Zumal in mehrfacher Hinsicht Nachbesserungsbedarf besteht: So stellt Amnesty in den Raum, ob es moralisch in Ordnung sei, dass Deutschland den Export von Fesseln an das Arabische Emirat Dubai genehmigt, wo Gefangene nachweislich wochenlang in Ketten gelegt werden. Neben Wandfesseln "Made in E.U." (eine Handschelle mit einem Befestigungshaken statt der zweiten Schelle, Anm.) werden etwa Daumen-Fesseln (Bild in der Mitte) von europäischen Händlern und Herstellern verkauft. Daumen-Schellen verursachen bei den Gefangenen – es sind dies nicht immer Straftäter sondern auch politisch oder religiös Verfolgte – immense Schmerzen und führen relativ schnell zu Knochenbrüchen. Amnesty fordert ein Verbot statt einer Exportkontrolle in der Richtlinie. Bisher gibt es dies nur in den Gesetzen von Ungarn und Großbritannien.

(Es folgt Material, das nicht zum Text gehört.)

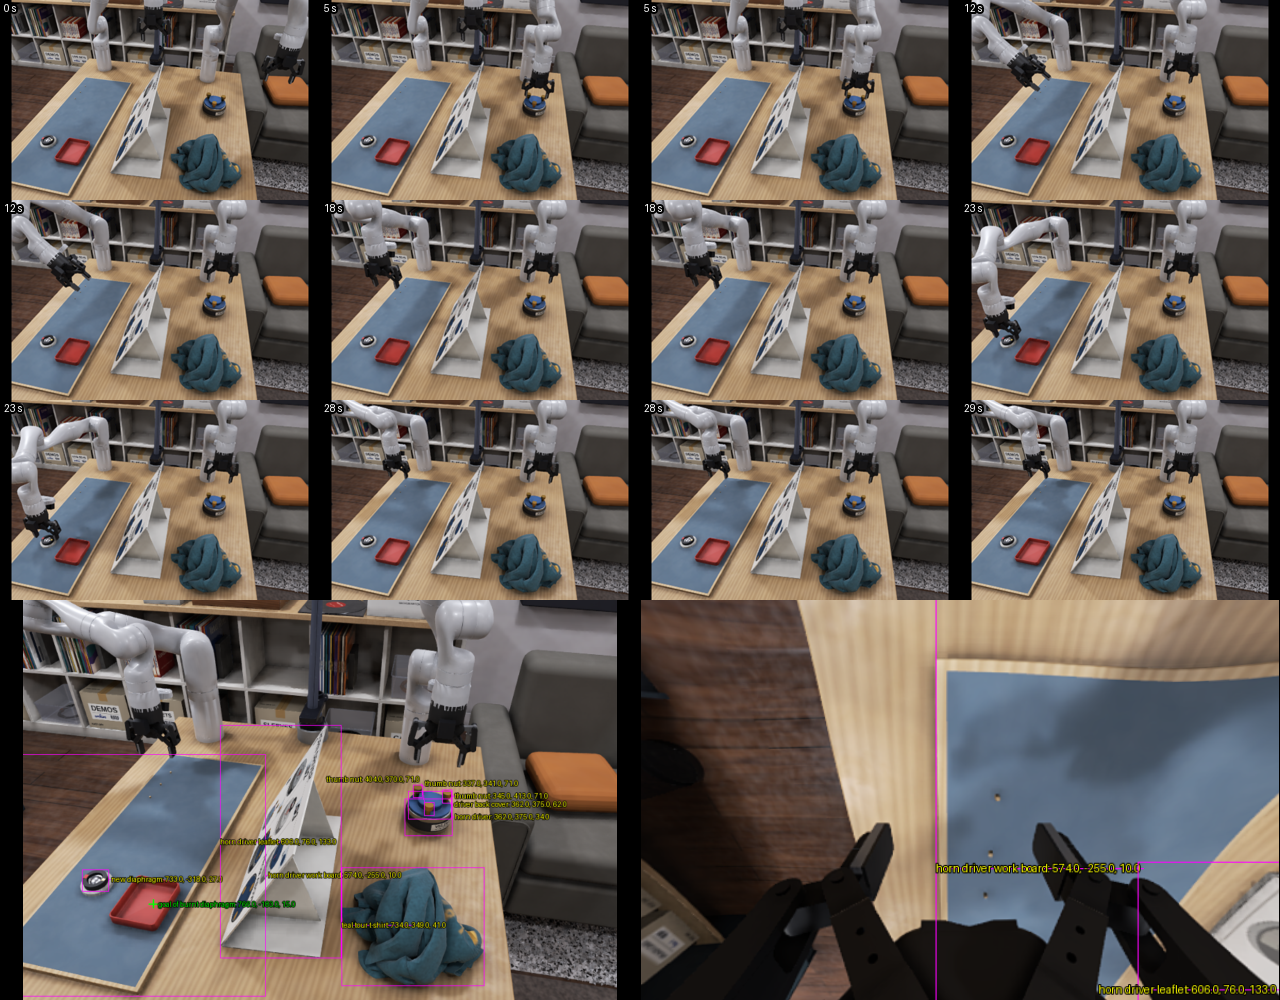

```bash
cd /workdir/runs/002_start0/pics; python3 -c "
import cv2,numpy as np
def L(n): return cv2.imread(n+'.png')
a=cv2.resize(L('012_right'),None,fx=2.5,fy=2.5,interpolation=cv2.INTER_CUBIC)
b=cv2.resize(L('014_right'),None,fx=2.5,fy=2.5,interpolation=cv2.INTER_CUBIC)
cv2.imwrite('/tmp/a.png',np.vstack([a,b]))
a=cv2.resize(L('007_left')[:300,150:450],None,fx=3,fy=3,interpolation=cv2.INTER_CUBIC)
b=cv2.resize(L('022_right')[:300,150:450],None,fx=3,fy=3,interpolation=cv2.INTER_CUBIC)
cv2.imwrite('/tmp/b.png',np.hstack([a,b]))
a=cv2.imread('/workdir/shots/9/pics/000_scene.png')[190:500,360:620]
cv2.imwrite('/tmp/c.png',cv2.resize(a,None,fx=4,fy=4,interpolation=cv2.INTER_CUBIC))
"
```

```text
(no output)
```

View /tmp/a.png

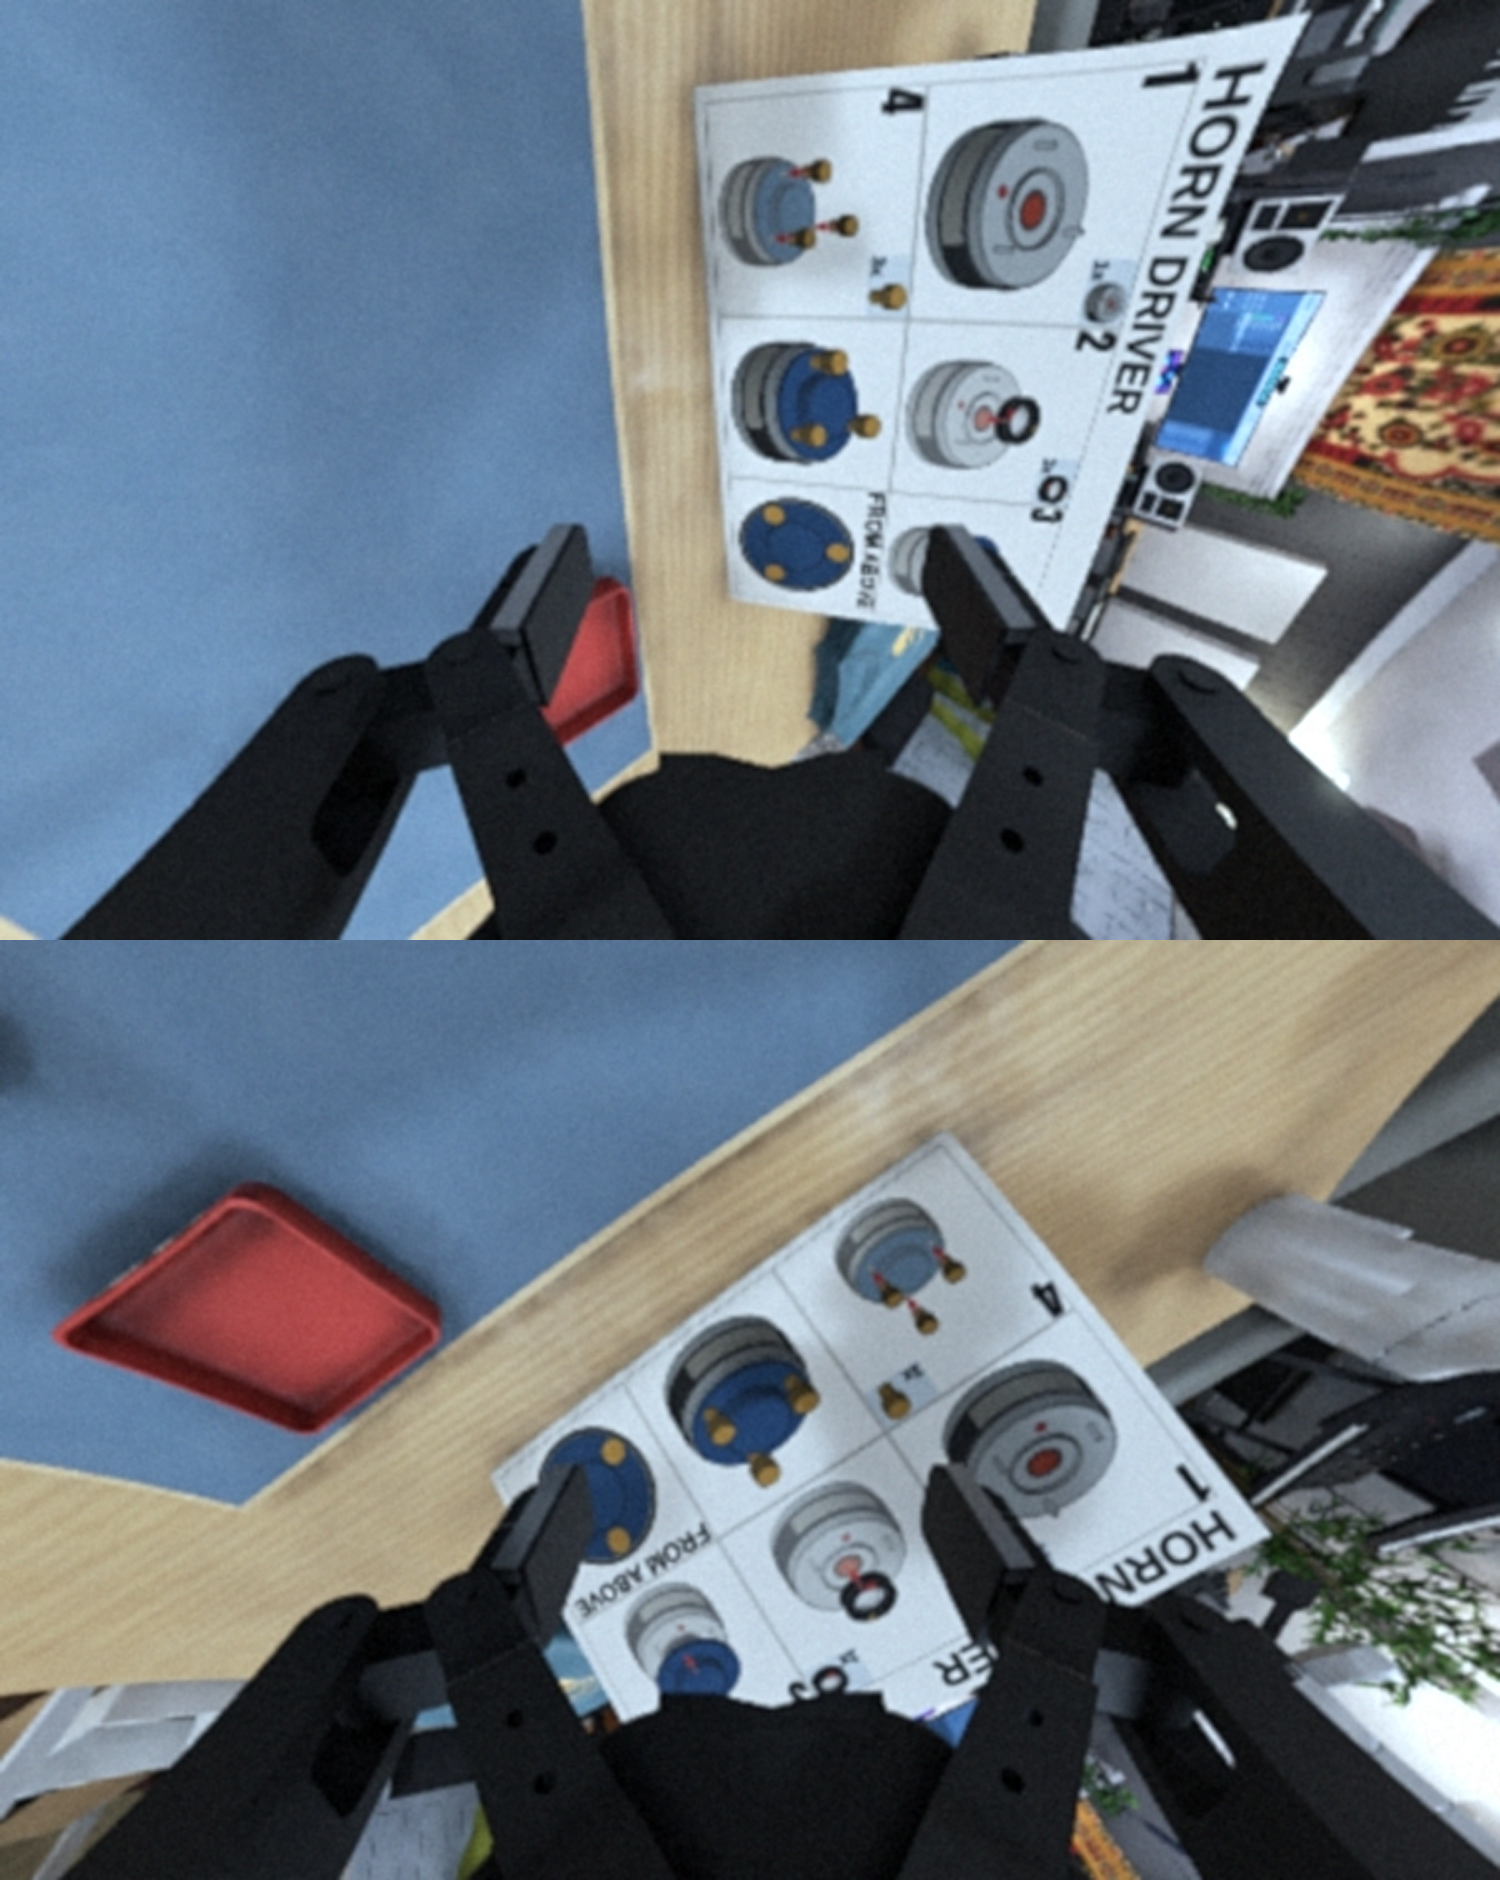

Aus "Handschellen in Übergröße" werden Fußfesseln
Bände für die Löchrigkeit der Kontrollmechanismen spricht die Regelung über den Export von Handschellen, deren Rolle im Strafvollzug generell Amnesty nicht anzweifelt. Eine Handschelle wird aber im Gesetz nur durch die länge der Kette definiert. Weil der Handel mit Fußschellen in der Richtlinie verboten ist, verkauft zum Beispiel ein spanischer Hersteller "Handschellen in Übergröße", die durch das Nachrüsten mit einer längeren Kette wiederum zu Fußfesseln werden. Laut Amnesty gibt es die lange Kette sogar als "Zubehör". Das Unternehmen belieferte 2008 einen Händler in Venezuela, der die Ware dann als Fußfesseln weiterverkauft hat.
Daneben steigt die Zahl der zur Folter verwendeten Gegenstände, die durch Schlupflöcher in der Richtline fallen bzw. 2006 noch nicht existiert hatten. Dazu gehören etwa Stachelprügel aus Metall, sogenannte "Sting Sticks" (Bild links), die aus chinesischer Massenproduktion nach Kambodscha und Thailand exportiert werden. Aus den Zielländern gibt es Beweise, dass Polizei-Milizen diese Waffen gegen Demonstranten eingesetzt haben und dabei gezielt auf die Augenpartie losgingen. Die Gesetzgeber in den USA und Großbritannien haben mit dem Aufkommen dieser billigst herzustellenden Waffen Export-Verbote erlassen. Die derzeit geltenden EU-Vorschriften würden es aber keinem Unternehmer verbieten, mit diesen Gegenständen Handel zu betreiben.
EU-Kommission zum Handeln aufgerufen
Amnesty ruft die EU-Kommission auf, die bestehenden Rechtslücken zu schließen. Die EU-Staaten sollen die Regeln konsequent(er) anwenden. Der Bericht wird am Donnerstag auch im Unterausschuss für Menschenrechte des Europaparlaments zur Sprache gebracht.